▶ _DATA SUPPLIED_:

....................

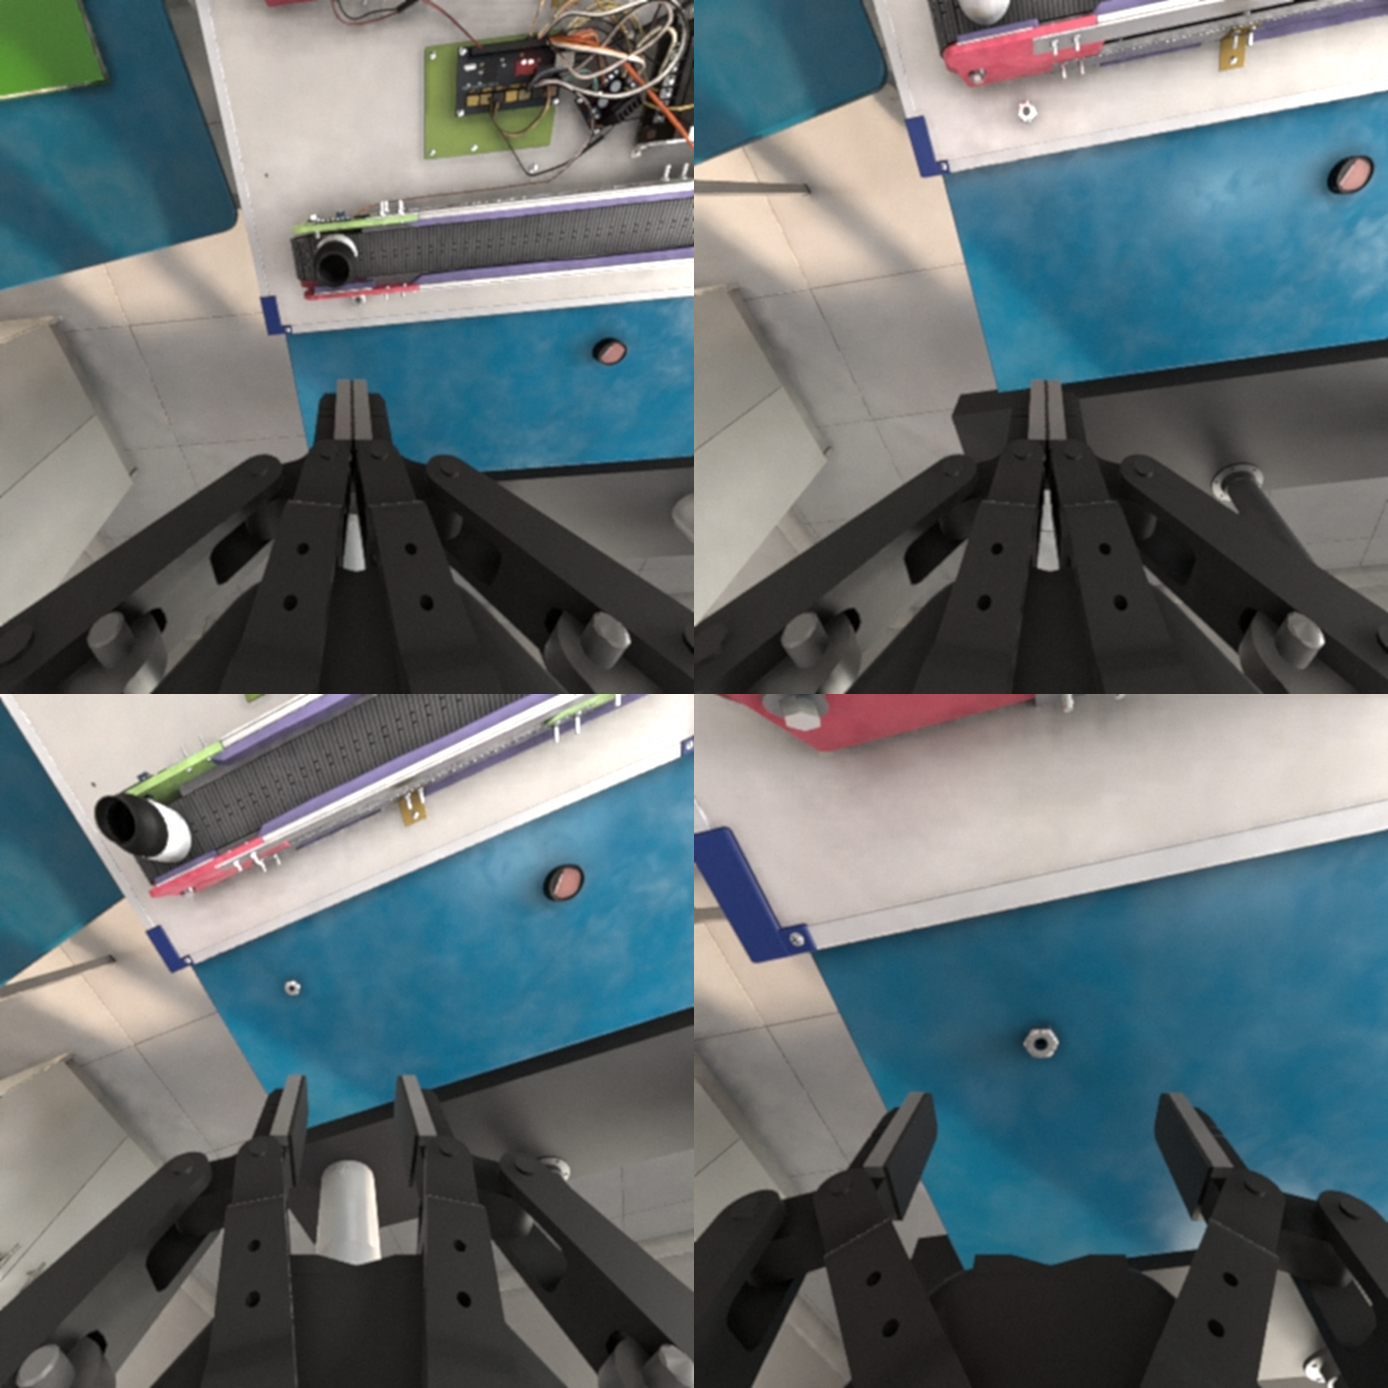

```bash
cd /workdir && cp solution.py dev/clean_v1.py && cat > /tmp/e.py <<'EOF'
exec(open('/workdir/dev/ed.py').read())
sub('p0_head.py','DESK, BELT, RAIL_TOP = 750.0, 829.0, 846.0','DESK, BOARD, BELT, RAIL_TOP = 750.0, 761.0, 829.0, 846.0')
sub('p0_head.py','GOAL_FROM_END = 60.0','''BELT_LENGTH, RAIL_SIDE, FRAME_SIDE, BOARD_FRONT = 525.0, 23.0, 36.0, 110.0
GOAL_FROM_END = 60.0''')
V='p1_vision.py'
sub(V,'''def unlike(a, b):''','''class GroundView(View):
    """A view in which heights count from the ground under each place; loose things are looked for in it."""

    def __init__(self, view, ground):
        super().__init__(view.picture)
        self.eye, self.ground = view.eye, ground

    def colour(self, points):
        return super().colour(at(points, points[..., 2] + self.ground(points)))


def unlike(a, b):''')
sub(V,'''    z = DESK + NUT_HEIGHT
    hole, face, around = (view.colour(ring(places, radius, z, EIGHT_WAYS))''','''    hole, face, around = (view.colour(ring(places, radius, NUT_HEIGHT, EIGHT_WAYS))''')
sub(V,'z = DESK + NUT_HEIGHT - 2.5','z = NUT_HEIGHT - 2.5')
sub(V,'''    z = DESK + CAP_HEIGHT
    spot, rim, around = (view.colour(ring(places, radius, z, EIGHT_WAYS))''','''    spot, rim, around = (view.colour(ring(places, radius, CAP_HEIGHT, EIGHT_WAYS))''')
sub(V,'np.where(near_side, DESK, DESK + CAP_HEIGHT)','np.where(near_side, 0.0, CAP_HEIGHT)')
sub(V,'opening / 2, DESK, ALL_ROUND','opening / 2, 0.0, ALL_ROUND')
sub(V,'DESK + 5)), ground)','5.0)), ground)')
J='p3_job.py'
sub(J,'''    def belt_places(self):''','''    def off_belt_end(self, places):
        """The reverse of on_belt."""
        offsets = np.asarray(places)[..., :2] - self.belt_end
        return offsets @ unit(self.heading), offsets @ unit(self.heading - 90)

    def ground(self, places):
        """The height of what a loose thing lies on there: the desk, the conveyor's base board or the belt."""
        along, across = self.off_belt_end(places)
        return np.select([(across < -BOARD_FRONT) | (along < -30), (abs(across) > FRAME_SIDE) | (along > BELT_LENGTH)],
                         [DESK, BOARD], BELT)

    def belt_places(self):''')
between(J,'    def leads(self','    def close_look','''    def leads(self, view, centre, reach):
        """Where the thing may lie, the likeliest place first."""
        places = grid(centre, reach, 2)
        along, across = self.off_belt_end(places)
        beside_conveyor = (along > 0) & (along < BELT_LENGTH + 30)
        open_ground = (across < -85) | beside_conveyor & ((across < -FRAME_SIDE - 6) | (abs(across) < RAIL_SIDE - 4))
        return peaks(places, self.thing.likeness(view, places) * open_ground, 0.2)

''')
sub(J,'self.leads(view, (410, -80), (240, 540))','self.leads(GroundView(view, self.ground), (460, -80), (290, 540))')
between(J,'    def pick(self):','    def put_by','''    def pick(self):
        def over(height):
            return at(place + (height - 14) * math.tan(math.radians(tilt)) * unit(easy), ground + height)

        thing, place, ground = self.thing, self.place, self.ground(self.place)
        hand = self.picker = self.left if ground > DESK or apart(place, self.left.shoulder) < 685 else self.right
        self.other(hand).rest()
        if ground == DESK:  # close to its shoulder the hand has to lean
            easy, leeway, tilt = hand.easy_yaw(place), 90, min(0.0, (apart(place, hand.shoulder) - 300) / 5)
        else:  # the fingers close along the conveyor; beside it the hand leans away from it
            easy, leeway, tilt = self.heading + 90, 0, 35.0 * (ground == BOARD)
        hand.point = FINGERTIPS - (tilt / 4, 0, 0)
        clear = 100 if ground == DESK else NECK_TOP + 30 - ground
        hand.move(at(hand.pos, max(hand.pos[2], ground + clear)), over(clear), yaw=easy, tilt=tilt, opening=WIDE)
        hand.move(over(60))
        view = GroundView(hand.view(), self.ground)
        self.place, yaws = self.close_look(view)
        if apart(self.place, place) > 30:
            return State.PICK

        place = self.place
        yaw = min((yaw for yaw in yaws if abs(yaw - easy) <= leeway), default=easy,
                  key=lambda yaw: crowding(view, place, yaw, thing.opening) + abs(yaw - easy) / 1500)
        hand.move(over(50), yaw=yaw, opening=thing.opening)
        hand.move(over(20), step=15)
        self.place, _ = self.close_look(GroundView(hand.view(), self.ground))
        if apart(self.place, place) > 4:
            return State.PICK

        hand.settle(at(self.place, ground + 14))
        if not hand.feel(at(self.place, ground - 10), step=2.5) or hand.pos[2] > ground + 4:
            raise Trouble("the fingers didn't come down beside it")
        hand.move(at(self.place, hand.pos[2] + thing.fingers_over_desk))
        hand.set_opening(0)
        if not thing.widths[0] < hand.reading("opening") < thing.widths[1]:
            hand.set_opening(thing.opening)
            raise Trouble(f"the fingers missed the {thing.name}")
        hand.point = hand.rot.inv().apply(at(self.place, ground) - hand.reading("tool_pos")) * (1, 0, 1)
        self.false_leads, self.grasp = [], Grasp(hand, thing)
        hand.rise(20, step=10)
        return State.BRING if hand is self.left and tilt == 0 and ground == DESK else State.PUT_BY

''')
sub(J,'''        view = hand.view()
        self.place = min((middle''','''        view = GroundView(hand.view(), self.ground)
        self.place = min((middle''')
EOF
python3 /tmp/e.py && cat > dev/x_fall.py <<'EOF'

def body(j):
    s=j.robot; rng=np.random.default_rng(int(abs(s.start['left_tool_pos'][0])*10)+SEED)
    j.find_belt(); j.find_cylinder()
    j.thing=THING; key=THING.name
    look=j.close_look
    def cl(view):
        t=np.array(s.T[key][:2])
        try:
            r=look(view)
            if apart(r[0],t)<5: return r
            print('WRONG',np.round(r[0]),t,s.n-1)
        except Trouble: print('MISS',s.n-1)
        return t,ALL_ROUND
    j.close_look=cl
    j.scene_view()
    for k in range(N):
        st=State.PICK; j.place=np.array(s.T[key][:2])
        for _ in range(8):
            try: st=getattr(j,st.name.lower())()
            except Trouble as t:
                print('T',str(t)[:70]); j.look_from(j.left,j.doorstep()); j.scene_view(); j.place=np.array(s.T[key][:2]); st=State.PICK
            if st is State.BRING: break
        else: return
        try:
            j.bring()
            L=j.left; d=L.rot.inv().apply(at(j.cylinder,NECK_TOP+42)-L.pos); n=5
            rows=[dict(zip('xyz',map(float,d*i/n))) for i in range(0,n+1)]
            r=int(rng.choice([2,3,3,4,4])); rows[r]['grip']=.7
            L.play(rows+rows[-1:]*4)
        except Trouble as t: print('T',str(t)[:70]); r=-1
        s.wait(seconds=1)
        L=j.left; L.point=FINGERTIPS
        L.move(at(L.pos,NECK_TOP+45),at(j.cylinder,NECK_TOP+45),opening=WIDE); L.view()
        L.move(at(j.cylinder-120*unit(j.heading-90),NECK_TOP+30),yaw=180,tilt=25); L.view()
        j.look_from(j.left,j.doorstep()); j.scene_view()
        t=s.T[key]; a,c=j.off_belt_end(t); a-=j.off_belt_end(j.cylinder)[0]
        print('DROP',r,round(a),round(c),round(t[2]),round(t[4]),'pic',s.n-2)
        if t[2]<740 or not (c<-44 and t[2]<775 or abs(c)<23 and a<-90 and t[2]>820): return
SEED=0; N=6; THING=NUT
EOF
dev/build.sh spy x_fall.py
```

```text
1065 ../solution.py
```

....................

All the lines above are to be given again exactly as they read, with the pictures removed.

```bash
cd /workdir && cp solution.py dev/clean_v1.py && cat > /tmp/e.py <<'EOF'
exec(open('/workdir/dev/ed.py').read())
sub('p0_head.py','DESK, BELT, RAIL_TOP = 750.0, 829.0, 846.0','DESK, BOARD, BELT, RAIL_TOP = 750.0, 761.0, 829.0, 846.0')
sub('p0_head.py','GOAL_FROM_END = 60.0','''BELT_LENGTH, RAIL_SIDE, FRAME_SIDE, BOARD_FRONT = 525.0, 23.0, 36.0, 110.0
GOAL_FROM_END = 60.0''')
V='p1_vision.py'
sub(V,'''def unlike(a, b):''','''class GroundView(View):
    """A view in which heights count from the ground under each place; loose things are looked for in it."""

    def __init__(self, view, ground):
        super().__init__(view.picture)
        self.eye, self.ground = view.eye, ground

    def colour(self, points):
        return super().colour(at(points, points[..., 2] + self.ground(points)))


def unlike(a, b):''')
sub(V,'''    z = DESK + NUT_HEIGHT
    hole, face, around = (view.colour(ring(places, radius, z, EIGHT_WAYS))''','''    hole, face, around = (view.colour(ring(places, radius, NUT_HEIGHT, EIGHT_WAYS))''')
sub(V,'z = DESK + NUT_HEIGHT - 2.5','z = NUT_HEIGHT - 2.5')
sub(V,'''    z = DESK + CAP_HEIGHT
    spot, rim, around = (view.colour(ring(places, radius, z, EIGHT_WAYS))''','''    spot, rim, around = (view.colour(ring(places, radius, CAP_HEIGHT, EIGHT_WAYS))''')
sub(V,'np.where(near_side, DESK, DESK + CAP_HEIGHT)','np.where(near_side, 0.0, CAP_HEIGHT)')
sub(V,'opening / 2, DESK, ALL_ROUND','opening / 2, 0.0, ALL_ROUND')
sub(V,'DESK + 5)), ground)','5.0)), ground)')
J='p3_job.py'
sub(J,'''    def belt_places(self):''','''    def off_belt_end(self, places):
        """The reverse of on_belt."""
        offsets = np.asarray(places)[..., :2] - self.belt_end
        return offsets @ unit(self.heading), offsets @ unit(self.heading - 90)

    def ground(self, places):
        """The height of what a loose thing lies on there: the desk, the conveyor's base board or the belt."""
        along, across = self.off_belt_end(places)
        return np.select([(across < -BOARD_FRONT) | (along < -30), (abs(across) > FRAME_SIDE) | (along > BELT_LENGTH)],
                         [DESK, BOARD], BELT)

    def belt_places(self):''')
between(J,'    def leads(self','    def close_look','''    def leads(self, view, centre, reach):
        """Where the thing may lie, the likeliest place first."""
        places = grid(centre, reach, 2)
        along, across = self.off_belt_end(places)
        beside_conveyor = (along > 0) & (along < BELT_LENGTH + 30)
        open_ground = (across < -85) | beside_conveyor & ((across < -FRAME_SIDE - 6) | (abs(across) < RAIL_SIDE - 4))
        return peaks(places, self.thing.likeness(view, places) * open_ground, 0.2)

''')
sub(J,'self.leads(view, (410, -80), (240, 540))','self.leads(GroundView(view, self.ground), (460, -80), (290, 540))')
between(J,'    def pick(self):','    def put_by','''    def pick(self):
        def over(height):
            return at(place + (height - 14) * math.tan(math.radians(tilt)) * unit(easy), ground + height)

        thing, place, ground = self.thing, self.place, self.ground(self.place)
        hand = self.picker = self.left if ground > DESK or apart(place, self.left.shoulder) < 685 else self.right
        self.other(hand).rest()
        if ground == DESK:  # close to its shoulder the hand has to lean
            easy, leeway, tilt = hand.easy_yaw(place), 90, min(0.0, (apart(place, hand.shoulder) - 300) / 5)
        else:  # the fingers close along the conveyor; beside it the hand leans away from it
            easy, leeway, tilt = self.heading + 90, 0, 35.0 * (ground == BOARD)
        hand.point = FINGERTIPS - (tilt / 4, 0, 0)
        clear = 100 if ground == DESK else NECK_TOP + 30 - ground
        hand.move(at(hand.pos, max(hand.pos[2], ground + clear)), over(clear), yaw=easy, tilt=tilt, opening=WIDE)
        hand.move(over(60))
        view = GroundView(hand.view(), self.ground)
        self.place, yaws = self.close_look(view)
        if apart(self.place, place) > 30:
            return State.PICK

        place = self.place
        yaw = min((yaw for yaw in yaws if abs(yaw - easy) <= leeway), default=easy,
                  key=lambda yaw: crowding(view, place, yaw, thing.opening) + abs(yaw - easy) / 1500)
        hand.move(over(50), yaw=yaw, opening=thing.opening)
        hand.move(over(20), step=15)
        self.place, _ = self.close_look(GroundView(hand.view(), self.ground))
        if apart(self.place, place) > 4:
            return State.PICK

        hand.settle(at(self.place, ground + 14))
        if not hand.feel(at(self.place, ground - 10), step=2.5) or hand.pos[2] > ground + 4:
            raise Trouble("the fingers didn't come down beside it")
        hand.move(at(self.place, hand.pos[2] + thing.fingers_over_desk))
        hand.set_opening(0)
        if not thing.widths[0] < hand.reading("opening") < thing.widths[1]:
            hand.set_opening(thing.opening)
            raise Trouble(f"the fingers missed the {thing.name}")
        hand.point = hand.rot.inv().apply(at(self.place, ground) - hand.reading("tool_pos")) * (1, 0, 1)
        self.false_leads, self.grasp = [], Grasp(hand, thing)
        hand.rise(20, step=10)
        return State.BRING if hand is self.left and tilt == 0 and ground == DESK else State.PUT_BY

''')
sub(J,'''        view = hand.view()
        self.place = min((middle''','''        view = GroundView(hand.view(), self.ground)
        self.place = min((middle''')
EOF
python3 /tmp/e.py && cat > dev/x_fall.py <<'EOF'

def body(j):
    s=j.robot; rng=np.random.default_rng(int(abs(s.start['left_tool_pos'][0])*10)+SEED)
    j.find_belt(); j.find_cylinder()
    j.thing=THING; key=THING.name
    look=j.close_look
    def cl(view):
        t=np.array(s.T[key][:2])
        try:
            r=look(view)
            if apart(r[0],t)<5: return r
            print('WRONG',np.round(r[0]),t,s.n-1)
        except Trouble: print('MISS',s.n-1)
        return t,ALL_ROUND
    j.close_look=cl
    j.scene_view()
    for k in range(N):
        st=State.PICK; j.place=np.array(s.T[key][:2])
        for _ in range(8):
            try: st=getattr(j,st.name.lower())()
            except Trouble as t:
                print('T',str(t)[:70]); j.look_from(j.left,j.doorstep()); j.scene_view(); j.place=np.array(s.T[key][:2]); st=State.PICK
            if st is State.BRING: break
        else: return
        try:
            j.bring()
            L=j.left; d=L.rot.inv().apply(at(j.cylinder,NECK_TOP+42)-L.pos); n=5
            rows=[dict(zip('xyz',map(float,d*i/n))) for i in range(0,n+1)]
            r=int(rng.choice([2,3,3,4,4])); rows[r]['grip']=.7
            L.play(rows+rows[-1:]*4)
        except Trouble as t: print('T',str(t)[:70]); r=-1
        s.wait(seconds=1)
        L=j.left; L.point=FINGERTIPS
        L.move(at(L.pos,NECK_TOP+45),at(j.cylinder,NECK_TOP+45),opening=WIDE); L.view()
        L.move(at(j.cylinder-120*unit(j.heading-90),NECK_TOP+30),yaw=180,tilt=25); L.view()
        j.look_from(j.left,j.doorstep()); j.scene_view()
        t=s.T[key]; a,c=j.off_belt_end(t); a-=j.off_belt_end(j.cylinder)[0]
        print('DROP',r,round(a),round(c),round(t[2]),round(t[4]),'pic',s.n-2)
        if t[2]<740 or not (c<-44 and t[2]<775 or abs(c)<23 and a<-90 and t[2]>820): return
SEED=0; N=6; THING=NUT
EOF
dev/build.sh spy x_fall.py
```

```text
1065 ../solution.py
```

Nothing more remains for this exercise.